Les jours de vent marin, la plage est lisse et souple. La démarche élastique, vivifié par l’air de l’océan, le promeneur se sent pousser des ailes. Si ce n’était la nette précision des empreintes de ses pas sur le sable, il oublierait qu’il marche, pour se laisser porter au gré du vent. Ainsi ces bribes d’écume, telles des barbes à papa, tout juste détachées d’un rocher pour, de roulades en culbutes, s’adonner à de nouvelles embrassades.
Les jours de sirocco — ou de chergui — la plage se relâche et se ride. Aveuglé par la poussière, ramolli par la chaleur suffocante de l’air, les pieds s’enfonçant dans un sable meuble, le promeneur peine à se détacher du sol pour avancer. Sur ses vêtements qui lui collent au corps, les marbrures de sueur, piégeant la fine poussière de désert qui s’insinue partout, dessinent des arabesques ocre-foncé. Dans cet étouffant nuage les limites entre sable et eau s’estompent, jusqu’à l’horizon de l’océan ne règne plus que le ocre-jaune.
Lorsque, le soir venu, éclate un orage, tandis que le grondement du tonnerre couvre l’appel à la prière du muezzin, on remercie le ciel pour cette grande lessive salvatrice.
Quand un appareil photographique de 160 g
surprend un appareil photo de 14 kg
À marée descendante régulièrement les colonies de mouettes déplacent leur campement pour se tenir au plus près des flots. Préférant les vastes miroirs de sable mouillé, restant longuement immobiles, à quelle songerie peuvent-elles se livrer ainsi captives de leur reflet ?
Sur les lieux de leurs précédents rendez-vous, leurs fientes étalées, se détachant sur le sable encore brun d’humidité, prennent, sous les rayons du soleil déclinant, une teinte bleutée — comme autant de touches de ciel déposées là par l’invisible pinceau d’un fantasque artiste rêveur.
Face à la plage les vagues sont assez fortes pour permettre à quelques jeunes du coin de s’exercer à la pratique du surf. En d’autres périodes des surfeurs plus confirmés viennent investir le site.

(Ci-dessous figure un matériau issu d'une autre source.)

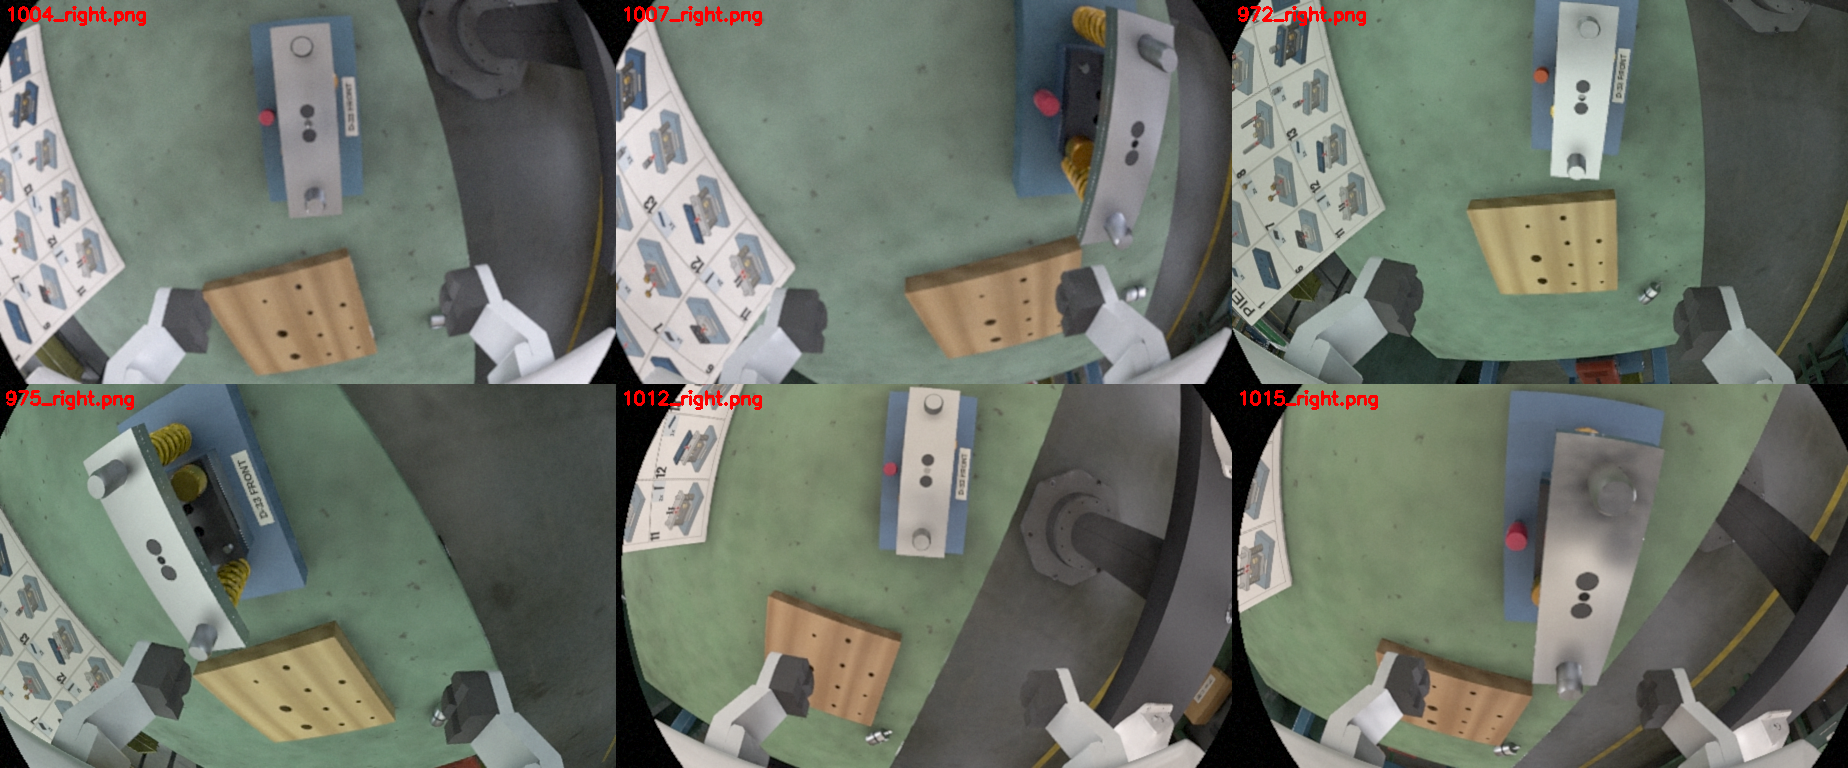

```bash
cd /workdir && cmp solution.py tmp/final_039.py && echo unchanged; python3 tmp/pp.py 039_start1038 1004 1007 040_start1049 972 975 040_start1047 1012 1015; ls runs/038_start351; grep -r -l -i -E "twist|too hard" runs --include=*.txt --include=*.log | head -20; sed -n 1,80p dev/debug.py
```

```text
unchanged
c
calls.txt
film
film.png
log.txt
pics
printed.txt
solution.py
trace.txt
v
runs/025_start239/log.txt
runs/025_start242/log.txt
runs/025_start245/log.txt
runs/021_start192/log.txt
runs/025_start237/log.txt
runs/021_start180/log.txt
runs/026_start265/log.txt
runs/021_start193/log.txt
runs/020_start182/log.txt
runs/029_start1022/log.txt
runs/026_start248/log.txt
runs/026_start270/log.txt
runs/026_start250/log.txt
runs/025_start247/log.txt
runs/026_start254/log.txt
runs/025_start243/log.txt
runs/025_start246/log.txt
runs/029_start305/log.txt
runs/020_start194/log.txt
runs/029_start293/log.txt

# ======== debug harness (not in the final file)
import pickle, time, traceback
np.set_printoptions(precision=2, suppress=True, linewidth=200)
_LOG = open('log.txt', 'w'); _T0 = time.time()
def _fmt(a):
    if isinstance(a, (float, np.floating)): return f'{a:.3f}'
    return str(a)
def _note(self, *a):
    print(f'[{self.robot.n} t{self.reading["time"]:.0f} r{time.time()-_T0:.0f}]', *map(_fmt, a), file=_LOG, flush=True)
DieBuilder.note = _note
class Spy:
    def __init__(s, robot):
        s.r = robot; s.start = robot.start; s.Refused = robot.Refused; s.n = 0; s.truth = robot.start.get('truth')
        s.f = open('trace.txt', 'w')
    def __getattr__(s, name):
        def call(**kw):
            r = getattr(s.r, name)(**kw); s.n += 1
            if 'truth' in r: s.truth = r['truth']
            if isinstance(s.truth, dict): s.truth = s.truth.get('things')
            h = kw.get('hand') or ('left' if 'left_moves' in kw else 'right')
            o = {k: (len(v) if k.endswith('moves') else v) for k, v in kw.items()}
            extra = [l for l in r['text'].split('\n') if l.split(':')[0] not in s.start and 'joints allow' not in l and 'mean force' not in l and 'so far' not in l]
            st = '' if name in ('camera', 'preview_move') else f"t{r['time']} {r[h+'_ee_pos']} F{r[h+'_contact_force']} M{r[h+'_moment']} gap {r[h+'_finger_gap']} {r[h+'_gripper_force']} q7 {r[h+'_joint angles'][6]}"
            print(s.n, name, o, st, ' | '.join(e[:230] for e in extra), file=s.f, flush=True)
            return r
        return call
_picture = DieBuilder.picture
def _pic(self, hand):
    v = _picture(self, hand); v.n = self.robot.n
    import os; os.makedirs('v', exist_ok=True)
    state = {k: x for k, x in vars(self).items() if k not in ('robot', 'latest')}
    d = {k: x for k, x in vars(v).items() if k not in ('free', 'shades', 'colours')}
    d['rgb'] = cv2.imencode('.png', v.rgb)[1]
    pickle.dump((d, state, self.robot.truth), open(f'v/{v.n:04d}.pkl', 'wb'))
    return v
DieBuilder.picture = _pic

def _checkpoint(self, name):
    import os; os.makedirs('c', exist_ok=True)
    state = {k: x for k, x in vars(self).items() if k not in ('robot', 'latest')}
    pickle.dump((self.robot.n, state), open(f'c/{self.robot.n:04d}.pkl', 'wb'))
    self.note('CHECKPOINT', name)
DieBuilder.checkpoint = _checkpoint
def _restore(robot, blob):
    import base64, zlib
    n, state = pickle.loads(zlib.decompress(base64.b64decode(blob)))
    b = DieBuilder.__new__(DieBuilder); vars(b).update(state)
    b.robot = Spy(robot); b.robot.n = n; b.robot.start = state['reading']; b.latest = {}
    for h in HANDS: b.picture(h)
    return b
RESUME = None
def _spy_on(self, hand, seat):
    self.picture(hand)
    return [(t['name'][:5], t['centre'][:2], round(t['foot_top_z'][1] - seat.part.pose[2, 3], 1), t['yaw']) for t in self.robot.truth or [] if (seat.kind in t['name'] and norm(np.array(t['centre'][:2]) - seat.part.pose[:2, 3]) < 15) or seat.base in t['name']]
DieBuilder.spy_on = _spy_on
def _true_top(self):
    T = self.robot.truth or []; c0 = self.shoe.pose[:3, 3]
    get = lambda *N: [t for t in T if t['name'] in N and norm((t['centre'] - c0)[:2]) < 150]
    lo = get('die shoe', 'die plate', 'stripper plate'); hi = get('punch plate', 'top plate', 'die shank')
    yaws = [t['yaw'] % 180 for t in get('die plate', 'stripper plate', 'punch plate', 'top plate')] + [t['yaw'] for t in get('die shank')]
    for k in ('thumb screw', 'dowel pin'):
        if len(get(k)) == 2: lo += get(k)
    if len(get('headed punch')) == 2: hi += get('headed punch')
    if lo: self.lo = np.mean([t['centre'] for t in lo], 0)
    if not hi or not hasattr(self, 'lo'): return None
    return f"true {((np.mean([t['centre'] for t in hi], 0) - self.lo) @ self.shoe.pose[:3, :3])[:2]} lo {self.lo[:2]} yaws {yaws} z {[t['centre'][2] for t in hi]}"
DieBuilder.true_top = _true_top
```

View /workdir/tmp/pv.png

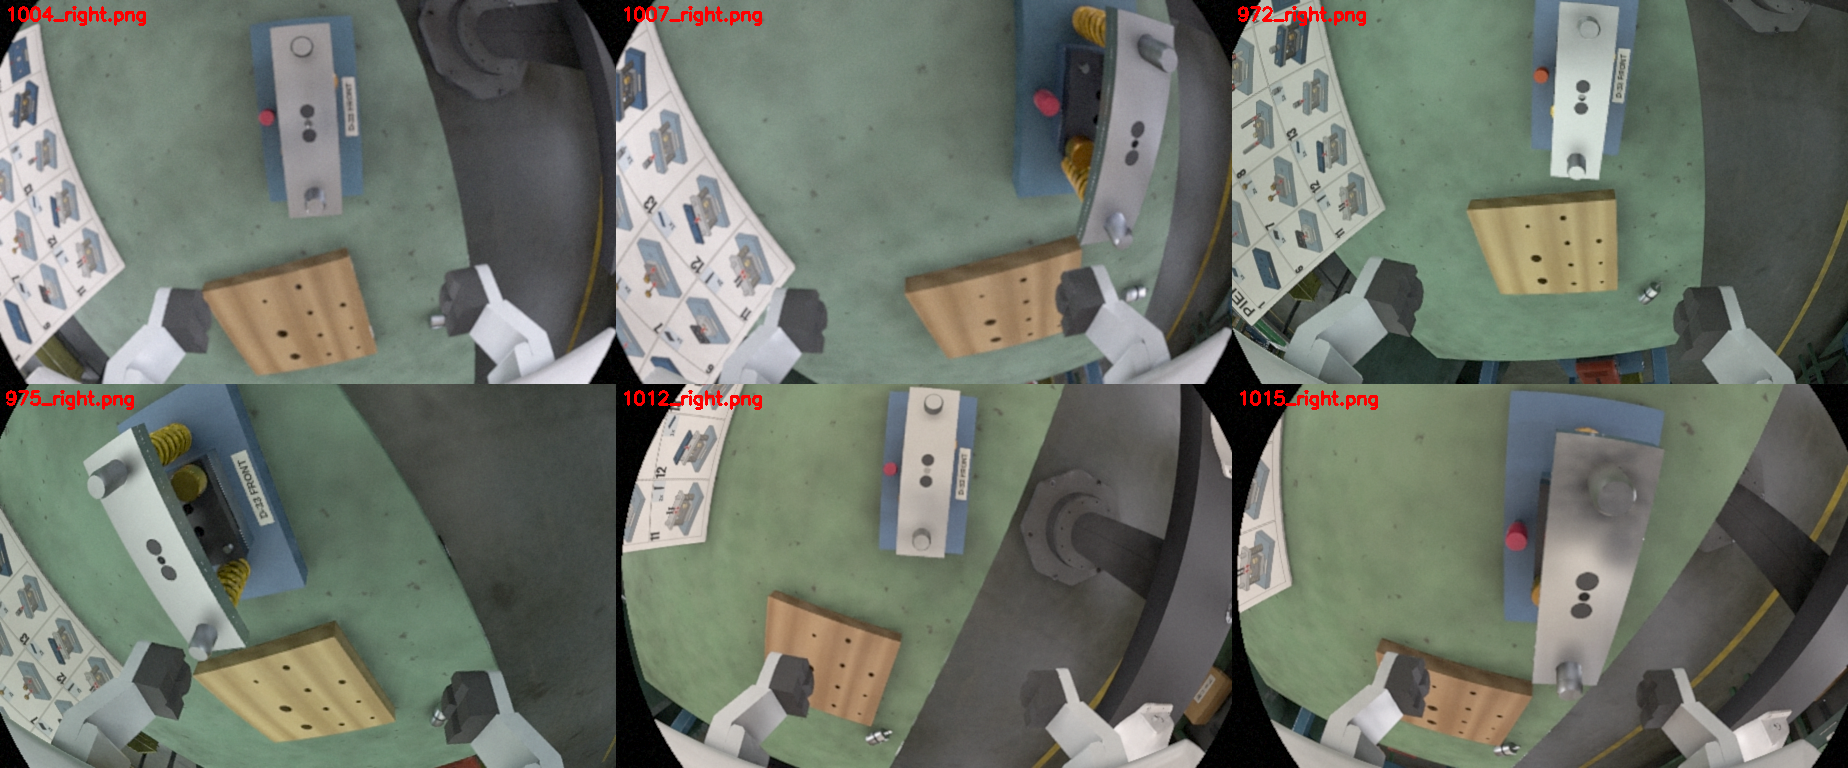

Loin de la plage, là où la côte n’est plus qu’affleurement de rochers, entre océan et dunes, quelques marginaux ont aménagé leurs habitations de fortune — faites de branches soutenant des bâches de plastique et des lambeaux de vieux filets de pêche — protégées des assauts du vent par des empilements de pierres. Installés à bonne distance les uns des autres, ils vivent en solitaires — un peu comme des Robinson Crusoé. Ils récoltent à marée basse les coques présentes à profusion dans les rochers, plus rarement pêchent, et disposent des bois flottés pour leurs feux de camp. Ils ne se rendent guère à la ville que pour y faire provision d’eau potable et y acheter quelques pains.
Les coquillages sont servis avec le rince-doigts
Celui qui, au cours de ses flâneries le long de la côte, se laisse aller à la rêverie peut y rencontrer Don Quichotte de l’Océan, vaillant pourfendeur de la pollution des plages.